Vint le baccalauréat, l'époque où il ne fallait pas songer à des études artistiques dans un milieu tel que le mien.
Par bonheur Jean-Marie Baufle, photographe au Muséum d’Histoire Naturelle du Jardin des Plantes à Paris avait accepté de me recevoir pour évoquer mes souhaits de devenir photographe animalier. Il m'a persuadé de faire des études de biologiste avant toute chose.
Convaincu, j'ai donc fait des études de biologie. A l'Université de Besançon, dans le Doubs, puis à celle de Neuchâtel, en Suisse. Je suis donc bien biologiste.
***
Pourtant je ne suis pas devenu photographe animalier mais artiste-plasticien. Toujours une affaire de regards et sensibilité finalement.
Retour sur le chemin de la félicité.
C’est un terme commode, plasticien, pour ceux qui refusent le confort et préfèrent se retrouver classer dans plusieurs tiroirs, où les seules parois que l’on rencontre sont définies par nos propres choix.
Les rencontres de Bernard Buffet & de Paul Rebeyrolle,  les soutiens de peintres Pierre Bichet & Jean-Claude Bourgeois,  la complicité de l’écrivain Pierre Perrin, mon épouse Gabrielle m'ont apporté le terreau indispensable à mes créations réalistes.
Pendant plus de vingt années mes efforts ont surtout porté sur la peinture par les techniques mixtes et sur les estampes, gravures et monotypes, éditions restreintes et livres objets. Sans oublier les carnets d'émotions où les techniques se perdent et s'entremêlent. La magie du noir & blanc, de l’estampe qui se découvre sous les langes de la presse comme celle de la photographie qui se dévoile dans le révélateur sont bien proches l’une de l’autre.

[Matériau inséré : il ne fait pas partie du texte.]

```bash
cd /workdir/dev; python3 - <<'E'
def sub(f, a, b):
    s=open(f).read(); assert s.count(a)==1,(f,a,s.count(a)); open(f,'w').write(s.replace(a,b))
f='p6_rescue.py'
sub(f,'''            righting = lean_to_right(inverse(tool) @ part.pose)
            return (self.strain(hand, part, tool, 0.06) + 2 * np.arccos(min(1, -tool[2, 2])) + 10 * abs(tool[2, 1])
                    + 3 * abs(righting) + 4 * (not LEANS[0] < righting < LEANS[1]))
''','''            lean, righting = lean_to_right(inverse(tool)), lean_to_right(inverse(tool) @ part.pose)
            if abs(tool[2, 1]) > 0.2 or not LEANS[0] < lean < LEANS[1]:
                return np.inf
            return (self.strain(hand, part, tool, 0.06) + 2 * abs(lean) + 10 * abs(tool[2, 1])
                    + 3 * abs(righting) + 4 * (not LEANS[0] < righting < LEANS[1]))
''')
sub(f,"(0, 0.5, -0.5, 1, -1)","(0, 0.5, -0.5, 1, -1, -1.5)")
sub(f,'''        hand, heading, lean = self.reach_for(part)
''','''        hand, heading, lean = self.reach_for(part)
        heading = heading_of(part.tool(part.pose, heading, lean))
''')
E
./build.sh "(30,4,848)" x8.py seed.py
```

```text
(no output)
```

Une histoire de papier-rêve.    
***
J'aime.
J'aime tout ce qui marque l'histoire d'un être dans son coeur dans son corps.
J'aime les calligraphies que la vie laisse sur la peau au fil du temps en paysages sans cesse différents à contempler.
J'aime aussi les lieux où ses corps s'épanouissent aiment, souffrent se réunissent se construisent.
J'aime les forêts les plaines les vallées les déserts les montagnes.
J'aime la pluie les ruisseaux les rivières les fleuves les mers.
J'aime les villes les villages les hameaux les campements.
J'aime les monuments les immeubles les ruines les tas de cailloux le sable.
J'aime les voyages la moto les chaussures de marche les sacs à dos.
J'aime la littérature la poésie la musique la philosophie.
J'aime les arts les galeries les musées les expositions.
J'aime l'étranger la différence l'humain.
J'aime le temps la beauté la laideur la vie.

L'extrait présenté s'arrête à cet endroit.